When a deeplink does not open, many teams start by debugging the router.

I usually start higher up the chain first.

These are the 4 checks I do before I spend time on app-side handling like scene(_:continue:), routing, or navigation.

1. AASA file

First, I verify that the apple-app-site-association file exists and that the expected path is actually allowed.

AASA file check

Small example:

Allowed path in AASA: /product/[0-9]+
Matching URL:         /product/123
Wrong URL:            /products/123

If that path rule does not match the real tested URL, the app never gets the handoff you expect.

2. Entitlements

Next, I verify that the signed app carries the correct applinks: domain entry in its entitlements.

Entitlements check

Small example:

<key>com.apple.developer.associated-domains</key>
<array>
    <string>applinks:example.com</string>
</array>

What I care about here is simple: the domain in entitlements must match the real domain used by the website.

3. Provisioning profile

After that, I verify that Associated Domains is actually enabled in the build capability used by the real signed app.

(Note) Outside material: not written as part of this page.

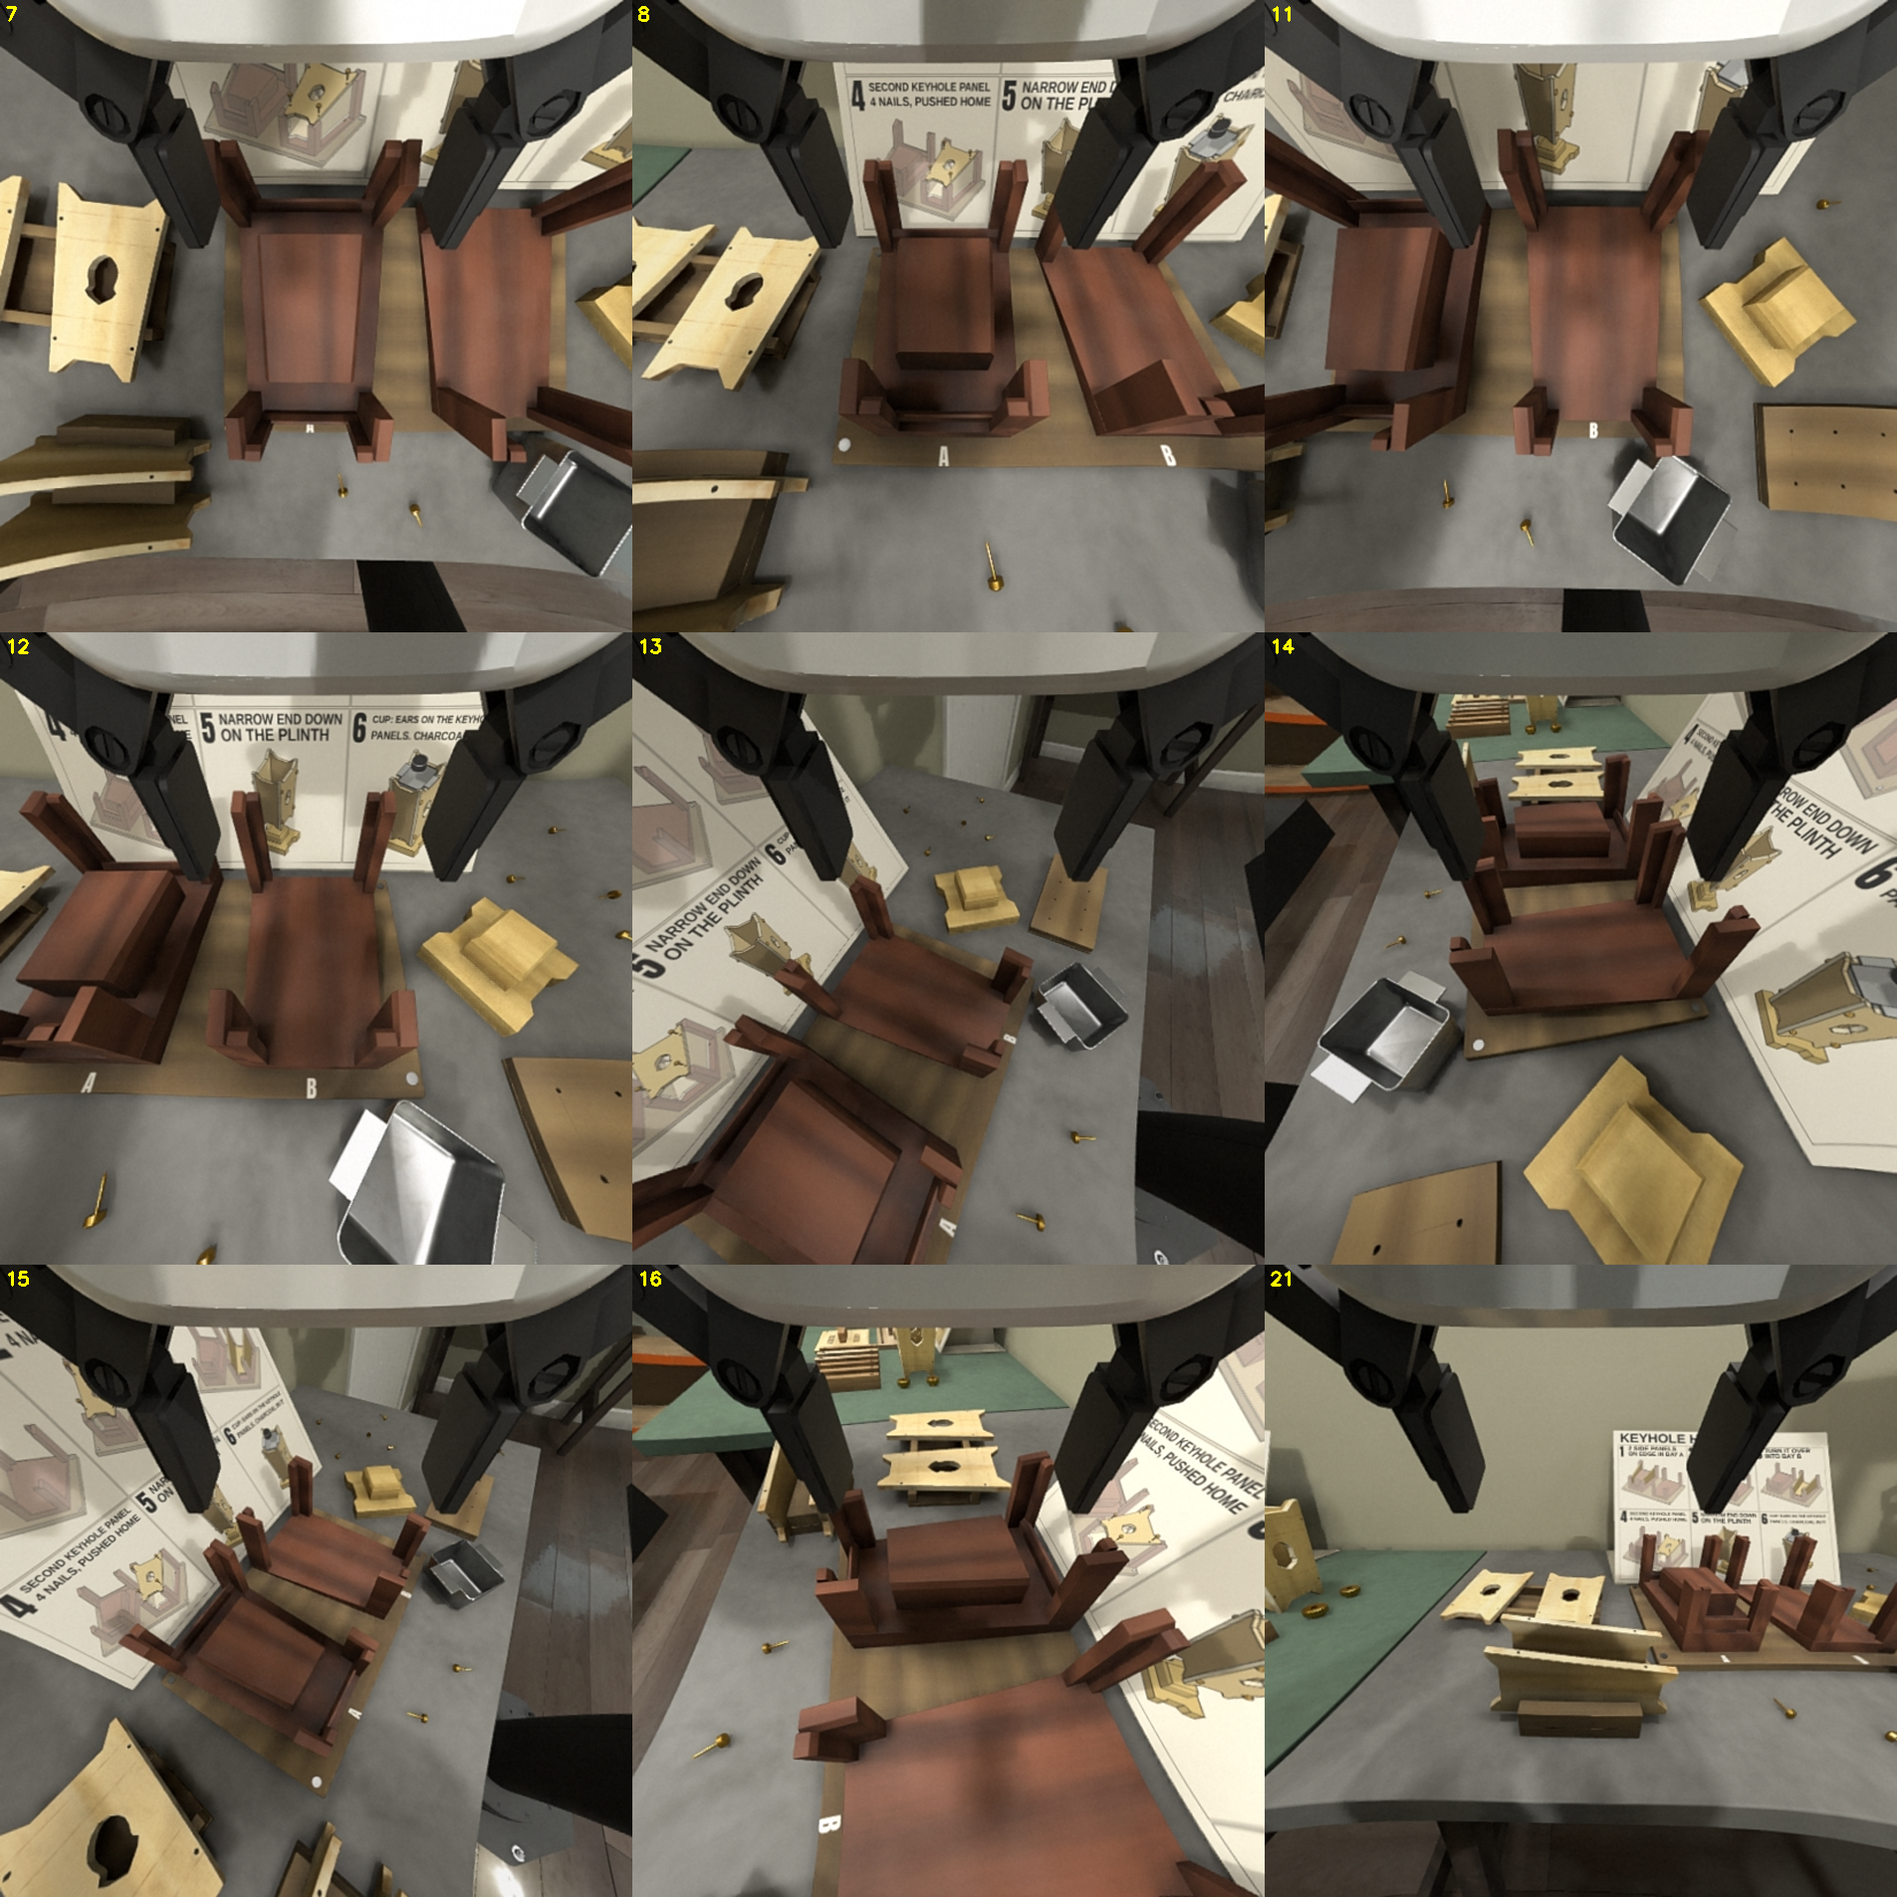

Provisioning profile check

Small example:

Capability: Associated Domains
Expected state: Enabled
Expected domain: applinks:example.com

If the capability is not present in the real signing setup, the entitlement can look right in source and still fail in the final artifact.

4. URL path mismatch

Finally, I compare the exact tested URL against the host and path rule I allowed earlier.

URL path mismatch check

Small example:

AASA path:  /product/123
Test URL:   https://example.com/products/123
Result:     mismatch

This is one of the most common failures because everything can look “almost right” while the link still stays outside the app.

This is why I start here first

If these 4 checks are wrong, no app-side fix will save the link.

Only after they are correct do I move into SceneDelegate, routing, launch handling, or navigation bugs.